- Bhagwanpur Location in Nepal
- Coordinates: 26°35′N 86°28′E﻿ / ﻿26.58°N 86.47°E
- Country: Nepal
- Province: Province No. 2
- District: Siraha District
- Established: 2073

Government
- • Chairperson: Ugra Narayan Yadav
- • Vice-Chairperson: Rekha Devi Yadav

Population (2011)
- • Total: 20,957

Languages
- • Local: Maithali
- Time zone: UTC+5:45 (Nepal Time)
- Postal code: 56500
- Area code: 033
- Website: http://www.bhagwanpurmun.gov.np/

= Bhagwanpur Rural Municipality =

Bhagwanpur is a rural municipality in Siraha District in Province No. 2 of south-eastern Nepal. At the time of the 2011 Nepal census it had a population of 20957 people living.
It is located nearly 370 kilometers or 107 miles east of the capital, Kathmandu.

Thadi (ठाड़ी) or Thadi Viswaspatti is the main market place in the municipality and a very old border town and a market place of Nepal in Siraha District bordering Indian town of Laukaha.

Thadi is one of the few towns which is a part of agreed route for Mutual Trade between India and Nepal. Nepal Government has set up a dedicated customs office in the town.

The town connects Lahan, Nepal to India.

==Demographics==
At the time of the 2011 Nepal census, Bhagwanpur Rural Municipality had a population of 20,999. Of these, 95.9% spoke Maithili, 1.7% Tharu, 1.1% Urdu, 0.3% Nepali, 0.1% spoke Gurung and 0.2% other languages as their first language.

In terms of ethnicity/caste, 34.7% were Yadav, 9.1% Teli, 6.9% Dhanuk, 6.7% Khatwe, 6.5% Dusadh/Paswan/Pasi, 5.1% Musalman, 4.3% Chamar/Harijan/Ram, 3.8% Musahar, 2.0% Tharu, 1.9% Kumhar, 1.8% Halwai, 1.8% Kayastha, 1.6% Dhobi, 1.4% Kewat, 1.3% Sudhi, 1.2% Hajam/Thakur, 1.2% Tatma/Tatwa, 1.1% Baraee, 1.0% Kathabaniyan, 1.0% Mallaha, 0.9% Terai Brahmin, 0.8% Koiri/Kushwaha, 0.6% Hill Brahmin, 0.5% Danuwar, 0.5% Kalwar, 0.5% Majhi, 0.3% Kumal, 0.3% Sanyasi/Dasnami, 0.2% Mali, 0.1% Chhetri, 0.1% Dom, 0.1% Kami, 0.1% Kusunda, 0.1% Lohar, 0.1% Marwadi, 0.1% Rajput, 0.1% Sonar and 0.2% others.

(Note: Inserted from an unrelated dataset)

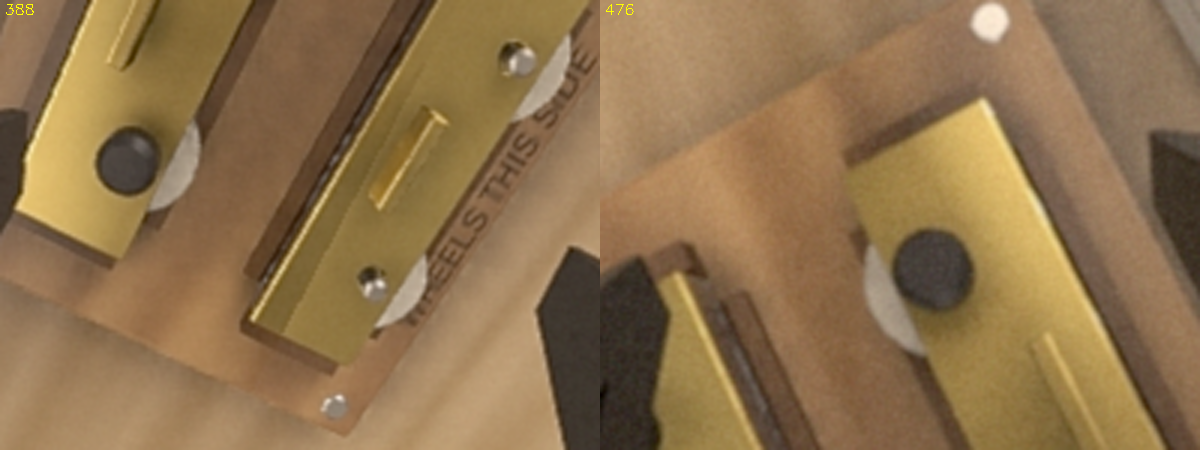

In terms of religion, 94.8% were Hindu, 5.1% Muslim and 0.1% others.

In terms of literacy, 50.1% could read and write, 1.8% could only read and 48.0% could neither read nor write.

==Infrastructure==

Rajbiraj Airport is the nearest airport, roughly 35 km away from Thadi. Shree Airlines operates daily flights between Rajbiraj and Kathmandu

The town is also connected to Laukaha Bazar railway station which is located in adjacent Indian town of Laukaha. The 268 km long Jainagar-Darbhanga-Narkatiaganj line and Sakri-Laukaha Bazar-Nirmali line were converted from metre to broad gauge in 2011–2012.

There are various bus operators who operate direct bus from Thadi in Bhagwanpur to Kathmandu via Lahan, Nepal which is 18 kn north of Thadi and also connects to Mahendra Highway. It is one of the major routes for tourist from India to go to travel Nepal.